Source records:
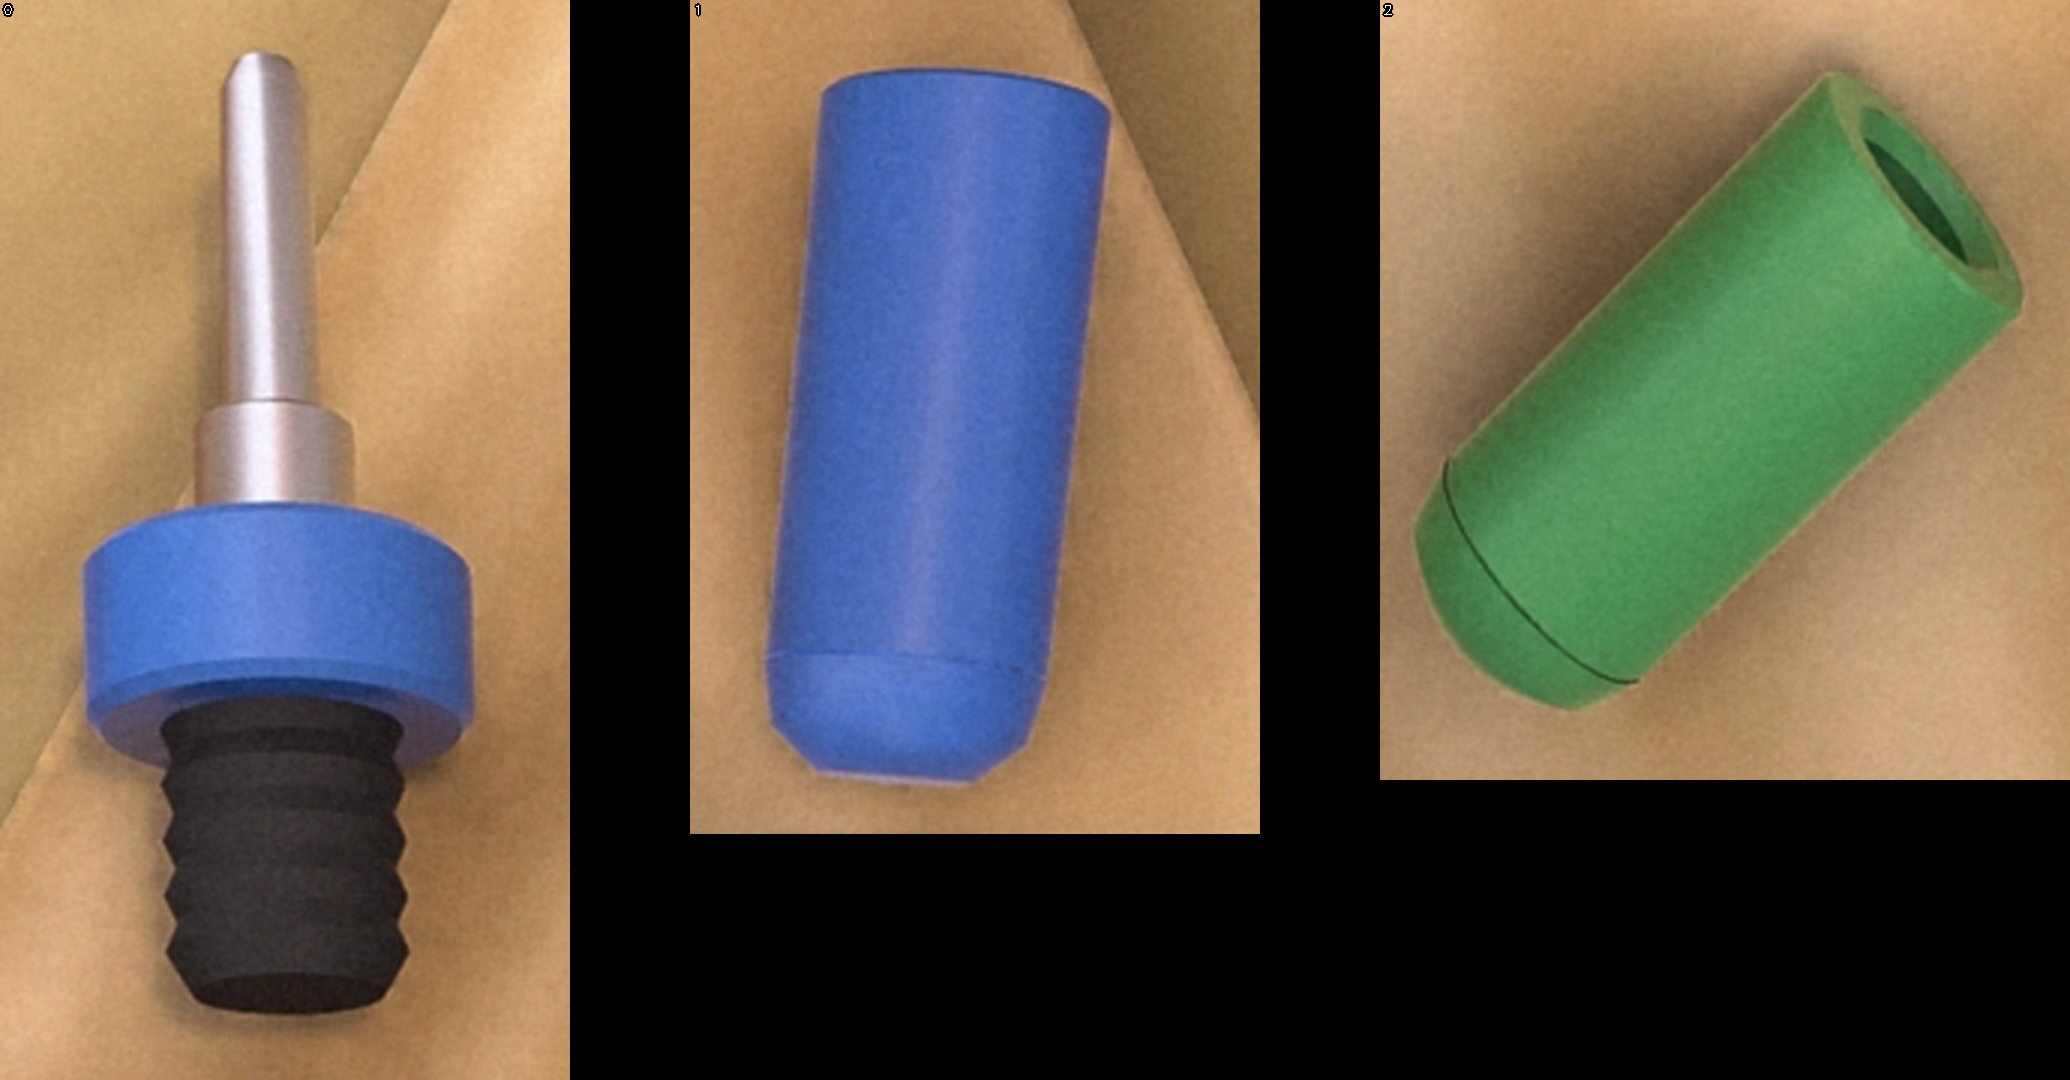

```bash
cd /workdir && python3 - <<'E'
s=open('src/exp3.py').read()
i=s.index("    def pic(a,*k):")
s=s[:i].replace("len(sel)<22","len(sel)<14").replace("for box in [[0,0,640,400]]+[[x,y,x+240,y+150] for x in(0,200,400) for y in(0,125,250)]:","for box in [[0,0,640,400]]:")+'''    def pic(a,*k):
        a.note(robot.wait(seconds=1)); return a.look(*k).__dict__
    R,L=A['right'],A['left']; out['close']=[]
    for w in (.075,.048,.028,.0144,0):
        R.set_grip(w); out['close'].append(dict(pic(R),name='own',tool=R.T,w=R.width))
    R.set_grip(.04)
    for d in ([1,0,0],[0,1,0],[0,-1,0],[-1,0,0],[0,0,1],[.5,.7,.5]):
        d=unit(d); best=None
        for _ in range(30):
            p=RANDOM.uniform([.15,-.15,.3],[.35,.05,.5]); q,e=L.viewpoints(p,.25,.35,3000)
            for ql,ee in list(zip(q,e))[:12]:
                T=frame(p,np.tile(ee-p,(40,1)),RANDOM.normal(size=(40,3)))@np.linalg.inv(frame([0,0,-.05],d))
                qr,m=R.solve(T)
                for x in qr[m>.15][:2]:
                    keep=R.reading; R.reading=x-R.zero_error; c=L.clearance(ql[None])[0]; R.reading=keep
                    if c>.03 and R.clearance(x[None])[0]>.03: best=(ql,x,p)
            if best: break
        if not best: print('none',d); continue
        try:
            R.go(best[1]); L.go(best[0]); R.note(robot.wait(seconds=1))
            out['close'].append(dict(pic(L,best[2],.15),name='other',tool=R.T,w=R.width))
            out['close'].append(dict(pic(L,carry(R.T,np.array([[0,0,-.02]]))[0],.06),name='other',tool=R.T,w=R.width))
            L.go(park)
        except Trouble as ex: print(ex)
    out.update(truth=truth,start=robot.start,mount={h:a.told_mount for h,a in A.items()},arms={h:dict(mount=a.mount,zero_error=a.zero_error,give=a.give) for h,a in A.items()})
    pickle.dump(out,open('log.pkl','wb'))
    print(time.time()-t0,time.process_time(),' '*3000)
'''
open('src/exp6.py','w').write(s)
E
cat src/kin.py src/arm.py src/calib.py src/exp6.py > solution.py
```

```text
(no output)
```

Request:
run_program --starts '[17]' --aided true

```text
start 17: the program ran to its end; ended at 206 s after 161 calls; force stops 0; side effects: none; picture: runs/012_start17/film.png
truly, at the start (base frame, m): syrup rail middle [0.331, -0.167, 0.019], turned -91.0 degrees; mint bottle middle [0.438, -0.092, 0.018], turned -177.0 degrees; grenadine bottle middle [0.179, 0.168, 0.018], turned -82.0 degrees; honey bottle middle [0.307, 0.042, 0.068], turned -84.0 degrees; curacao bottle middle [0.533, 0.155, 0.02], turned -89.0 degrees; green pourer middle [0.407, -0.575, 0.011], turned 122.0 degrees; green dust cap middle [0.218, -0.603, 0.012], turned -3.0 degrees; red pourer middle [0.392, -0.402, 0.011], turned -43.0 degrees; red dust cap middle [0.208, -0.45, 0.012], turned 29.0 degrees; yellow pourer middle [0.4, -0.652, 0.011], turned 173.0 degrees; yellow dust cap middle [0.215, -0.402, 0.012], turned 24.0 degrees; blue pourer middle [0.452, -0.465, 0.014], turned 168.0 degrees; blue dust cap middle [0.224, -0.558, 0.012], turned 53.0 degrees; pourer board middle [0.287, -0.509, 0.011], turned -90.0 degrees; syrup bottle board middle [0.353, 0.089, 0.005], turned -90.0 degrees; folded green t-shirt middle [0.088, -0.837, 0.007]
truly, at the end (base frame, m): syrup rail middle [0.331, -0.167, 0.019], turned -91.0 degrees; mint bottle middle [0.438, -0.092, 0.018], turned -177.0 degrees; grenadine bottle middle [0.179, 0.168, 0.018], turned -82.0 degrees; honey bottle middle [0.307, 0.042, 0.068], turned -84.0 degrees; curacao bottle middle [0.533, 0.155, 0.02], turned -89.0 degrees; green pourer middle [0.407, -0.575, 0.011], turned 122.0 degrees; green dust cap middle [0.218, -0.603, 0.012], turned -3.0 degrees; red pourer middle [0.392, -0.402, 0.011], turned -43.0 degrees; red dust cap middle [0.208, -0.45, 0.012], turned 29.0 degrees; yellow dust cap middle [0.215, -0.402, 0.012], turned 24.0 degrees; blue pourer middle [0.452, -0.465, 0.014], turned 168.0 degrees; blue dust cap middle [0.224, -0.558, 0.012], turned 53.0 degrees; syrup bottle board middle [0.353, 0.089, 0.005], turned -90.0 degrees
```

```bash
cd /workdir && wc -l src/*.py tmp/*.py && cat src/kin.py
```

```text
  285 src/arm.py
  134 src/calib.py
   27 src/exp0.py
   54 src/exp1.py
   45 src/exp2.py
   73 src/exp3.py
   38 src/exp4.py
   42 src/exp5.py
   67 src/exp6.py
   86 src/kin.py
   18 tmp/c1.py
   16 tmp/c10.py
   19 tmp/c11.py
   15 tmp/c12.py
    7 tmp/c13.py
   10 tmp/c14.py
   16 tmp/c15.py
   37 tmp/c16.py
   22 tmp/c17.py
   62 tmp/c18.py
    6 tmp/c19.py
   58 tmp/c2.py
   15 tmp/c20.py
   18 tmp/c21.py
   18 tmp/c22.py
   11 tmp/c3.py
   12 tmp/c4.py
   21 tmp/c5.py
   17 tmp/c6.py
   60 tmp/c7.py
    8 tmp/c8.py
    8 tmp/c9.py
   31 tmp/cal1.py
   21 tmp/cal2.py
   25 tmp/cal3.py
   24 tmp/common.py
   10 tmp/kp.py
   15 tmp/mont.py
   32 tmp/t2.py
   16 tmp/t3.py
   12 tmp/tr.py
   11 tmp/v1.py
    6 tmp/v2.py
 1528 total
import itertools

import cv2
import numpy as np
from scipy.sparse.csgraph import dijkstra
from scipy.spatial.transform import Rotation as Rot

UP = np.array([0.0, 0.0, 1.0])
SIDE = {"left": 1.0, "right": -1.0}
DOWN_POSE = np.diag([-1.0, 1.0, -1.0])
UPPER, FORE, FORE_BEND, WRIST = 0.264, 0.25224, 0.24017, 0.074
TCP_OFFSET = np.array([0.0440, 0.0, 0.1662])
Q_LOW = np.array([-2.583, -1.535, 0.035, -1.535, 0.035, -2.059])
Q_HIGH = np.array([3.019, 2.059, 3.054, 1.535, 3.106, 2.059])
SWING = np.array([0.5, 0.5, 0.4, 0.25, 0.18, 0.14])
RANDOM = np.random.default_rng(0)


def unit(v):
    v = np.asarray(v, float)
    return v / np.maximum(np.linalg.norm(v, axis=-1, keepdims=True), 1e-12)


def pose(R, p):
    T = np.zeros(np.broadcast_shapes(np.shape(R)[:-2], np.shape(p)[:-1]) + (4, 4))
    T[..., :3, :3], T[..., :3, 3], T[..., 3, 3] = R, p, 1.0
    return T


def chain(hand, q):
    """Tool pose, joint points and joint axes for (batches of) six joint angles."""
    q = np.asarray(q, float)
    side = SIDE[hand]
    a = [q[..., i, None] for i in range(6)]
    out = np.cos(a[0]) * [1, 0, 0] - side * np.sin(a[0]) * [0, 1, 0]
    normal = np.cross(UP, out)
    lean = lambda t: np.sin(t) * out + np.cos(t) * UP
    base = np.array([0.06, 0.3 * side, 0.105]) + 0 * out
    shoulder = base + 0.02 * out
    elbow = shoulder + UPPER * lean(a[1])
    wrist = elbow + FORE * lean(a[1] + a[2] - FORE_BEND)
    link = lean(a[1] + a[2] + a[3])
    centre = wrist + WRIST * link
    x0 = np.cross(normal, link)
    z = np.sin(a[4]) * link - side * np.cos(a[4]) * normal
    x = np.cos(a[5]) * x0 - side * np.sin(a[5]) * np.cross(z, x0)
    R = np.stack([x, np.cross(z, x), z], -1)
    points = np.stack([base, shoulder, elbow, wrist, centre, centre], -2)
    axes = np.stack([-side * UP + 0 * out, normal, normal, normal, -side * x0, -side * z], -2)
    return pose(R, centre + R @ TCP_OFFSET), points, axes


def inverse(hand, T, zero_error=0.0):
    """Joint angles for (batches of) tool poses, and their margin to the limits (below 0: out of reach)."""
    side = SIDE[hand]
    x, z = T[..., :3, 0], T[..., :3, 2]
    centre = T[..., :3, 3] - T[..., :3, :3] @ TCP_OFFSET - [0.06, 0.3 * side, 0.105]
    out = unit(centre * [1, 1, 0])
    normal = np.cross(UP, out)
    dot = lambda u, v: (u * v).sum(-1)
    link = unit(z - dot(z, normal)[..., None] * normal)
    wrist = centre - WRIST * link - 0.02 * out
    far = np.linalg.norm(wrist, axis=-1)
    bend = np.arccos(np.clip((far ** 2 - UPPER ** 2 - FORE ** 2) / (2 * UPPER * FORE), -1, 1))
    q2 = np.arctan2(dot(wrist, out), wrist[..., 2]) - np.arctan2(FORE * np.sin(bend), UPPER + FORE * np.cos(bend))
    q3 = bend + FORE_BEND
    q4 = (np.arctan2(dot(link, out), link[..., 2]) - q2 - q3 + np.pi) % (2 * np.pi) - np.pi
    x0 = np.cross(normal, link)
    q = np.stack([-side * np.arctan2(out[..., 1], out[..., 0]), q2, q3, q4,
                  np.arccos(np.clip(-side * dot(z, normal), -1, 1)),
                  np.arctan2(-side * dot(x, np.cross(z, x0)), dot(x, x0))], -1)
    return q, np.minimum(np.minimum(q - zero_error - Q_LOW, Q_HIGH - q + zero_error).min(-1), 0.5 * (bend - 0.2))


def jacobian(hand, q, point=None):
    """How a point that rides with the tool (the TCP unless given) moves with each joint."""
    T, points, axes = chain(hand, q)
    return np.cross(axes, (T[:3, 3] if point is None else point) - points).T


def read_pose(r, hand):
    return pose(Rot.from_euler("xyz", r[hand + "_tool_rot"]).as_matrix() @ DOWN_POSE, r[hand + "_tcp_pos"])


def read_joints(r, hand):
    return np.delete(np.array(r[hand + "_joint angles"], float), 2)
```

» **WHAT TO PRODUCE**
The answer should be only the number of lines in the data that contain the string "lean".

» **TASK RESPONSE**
4